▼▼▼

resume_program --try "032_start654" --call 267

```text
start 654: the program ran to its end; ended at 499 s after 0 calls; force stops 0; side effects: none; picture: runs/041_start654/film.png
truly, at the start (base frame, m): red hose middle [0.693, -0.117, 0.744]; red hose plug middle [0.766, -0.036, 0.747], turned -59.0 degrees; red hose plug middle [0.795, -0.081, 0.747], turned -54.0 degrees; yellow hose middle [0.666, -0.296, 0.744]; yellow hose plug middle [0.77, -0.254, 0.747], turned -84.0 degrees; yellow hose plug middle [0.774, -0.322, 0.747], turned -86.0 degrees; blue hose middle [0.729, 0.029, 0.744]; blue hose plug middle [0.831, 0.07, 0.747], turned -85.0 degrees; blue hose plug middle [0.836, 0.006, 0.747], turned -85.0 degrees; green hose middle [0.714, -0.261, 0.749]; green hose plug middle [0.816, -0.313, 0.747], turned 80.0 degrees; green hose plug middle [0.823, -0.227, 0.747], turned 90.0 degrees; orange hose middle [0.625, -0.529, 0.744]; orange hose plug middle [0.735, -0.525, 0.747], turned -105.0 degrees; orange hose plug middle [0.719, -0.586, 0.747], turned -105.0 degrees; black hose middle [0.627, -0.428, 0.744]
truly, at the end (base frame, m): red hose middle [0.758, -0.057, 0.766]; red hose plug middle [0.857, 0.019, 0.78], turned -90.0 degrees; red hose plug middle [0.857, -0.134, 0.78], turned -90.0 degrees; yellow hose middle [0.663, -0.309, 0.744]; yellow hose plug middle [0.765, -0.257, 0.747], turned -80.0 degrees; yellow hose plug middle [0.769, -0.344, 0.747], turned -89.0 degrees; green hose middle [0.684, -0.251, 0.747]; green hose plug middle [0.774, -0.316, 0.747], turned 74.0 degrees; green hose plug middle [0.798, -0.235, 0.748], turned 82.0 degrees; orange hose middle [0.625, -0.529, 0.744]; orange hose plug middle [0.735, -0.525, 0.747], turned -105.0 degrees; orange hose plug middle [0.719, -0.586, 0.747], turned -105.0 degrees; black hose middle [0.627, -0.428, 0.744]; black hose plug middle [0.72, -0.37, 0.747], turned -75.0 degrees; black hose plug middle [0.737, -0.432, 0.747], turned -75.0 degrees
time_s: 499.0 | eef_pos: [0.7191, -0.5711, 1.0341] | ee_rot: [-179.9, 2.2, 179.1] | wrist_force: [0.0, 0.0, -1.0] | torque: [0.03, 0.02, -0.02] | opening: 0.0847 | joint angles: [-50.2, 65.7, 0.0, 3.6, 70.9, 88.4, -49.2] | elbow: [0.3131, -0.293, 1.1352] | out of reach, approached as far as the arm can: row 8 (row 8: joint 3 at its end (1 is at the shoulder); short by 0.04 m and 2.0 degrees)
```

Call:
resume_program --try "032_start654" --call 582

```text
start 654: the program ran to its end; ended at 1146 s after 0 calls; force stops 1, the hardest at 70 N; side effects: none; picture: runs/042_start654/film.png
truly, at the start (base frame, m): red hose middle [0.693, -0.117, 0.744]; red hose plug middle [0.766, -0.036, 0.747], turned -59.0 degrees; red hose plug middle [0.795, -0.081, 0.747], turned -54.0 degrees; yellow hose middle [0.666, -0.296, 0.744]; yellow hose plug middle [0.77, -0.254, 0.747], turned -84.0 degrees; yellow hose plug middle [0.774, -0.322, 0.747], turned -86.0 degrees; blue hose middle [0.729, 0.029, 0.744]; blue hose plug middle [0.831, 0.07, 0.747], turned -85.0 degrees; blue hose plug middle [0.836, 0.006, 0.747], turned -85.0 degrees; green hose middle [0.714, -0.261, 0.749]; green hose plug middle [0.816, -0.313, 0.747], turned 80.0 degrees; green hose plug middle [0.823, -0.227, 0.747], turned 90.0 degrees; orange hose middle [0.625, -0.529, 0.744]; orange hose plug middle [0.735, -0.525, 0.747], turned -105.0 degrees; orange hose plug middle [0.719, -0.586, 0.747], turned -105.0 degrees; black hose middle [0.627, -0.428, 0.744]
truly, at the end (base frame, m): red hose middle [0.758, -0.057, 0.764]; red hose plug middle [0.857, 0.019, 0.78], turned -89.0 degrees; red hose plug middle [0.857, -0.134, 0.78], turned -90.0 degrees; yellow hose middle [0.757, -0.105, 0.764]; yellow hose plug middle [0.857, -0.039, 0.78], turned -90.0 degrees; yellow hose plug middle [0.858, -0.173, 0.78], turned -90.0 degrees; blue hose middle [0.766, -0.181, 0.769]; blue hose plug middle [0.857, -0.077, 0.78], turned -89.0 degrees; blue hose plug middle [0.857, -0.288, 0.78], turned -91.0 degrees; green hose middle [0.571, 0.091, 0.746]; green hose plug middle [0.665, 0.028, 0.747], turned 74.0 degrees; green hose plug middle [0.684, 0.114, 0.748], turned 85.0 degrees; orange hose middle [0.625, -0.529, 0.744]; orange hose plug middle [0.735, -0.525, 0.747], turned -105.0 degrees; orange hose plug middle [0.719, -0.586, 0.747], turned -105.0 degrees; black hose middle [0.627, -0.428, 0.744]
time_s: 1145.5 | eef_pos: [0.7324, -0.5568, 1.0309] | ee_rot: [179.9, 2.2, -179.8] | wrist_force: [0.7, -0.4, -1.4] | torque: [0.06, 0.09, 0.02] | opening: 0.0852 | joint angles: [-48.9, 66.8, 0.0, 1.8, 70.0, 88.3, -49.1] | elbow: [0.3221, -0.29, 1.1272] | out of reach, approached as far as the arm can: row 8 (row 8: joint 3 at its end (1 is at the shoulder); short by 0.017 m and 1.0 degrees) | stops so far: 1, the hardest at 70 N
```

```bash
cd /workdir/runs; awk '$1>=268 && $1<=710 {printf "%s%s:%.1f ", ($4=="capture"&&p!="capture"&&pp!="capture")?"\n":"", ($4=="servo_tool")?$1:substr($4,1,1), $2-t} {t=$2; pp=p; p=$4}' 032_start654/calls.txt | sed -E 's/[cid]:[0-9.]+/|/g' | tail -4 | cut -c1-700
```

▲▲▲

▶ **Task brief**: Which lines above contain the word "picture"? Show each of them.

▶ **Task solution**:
start 654: the program ran to its end; ended at 499 s after 0 calls; force stops 0; side effects: none; picture: runs/041_start654/film.png
start 654: the program ran to its end; ended at 1146 s after 0 calls; force stops 1, the hardest at 70 N; side effects: none; picture: runs/042_start654/film.png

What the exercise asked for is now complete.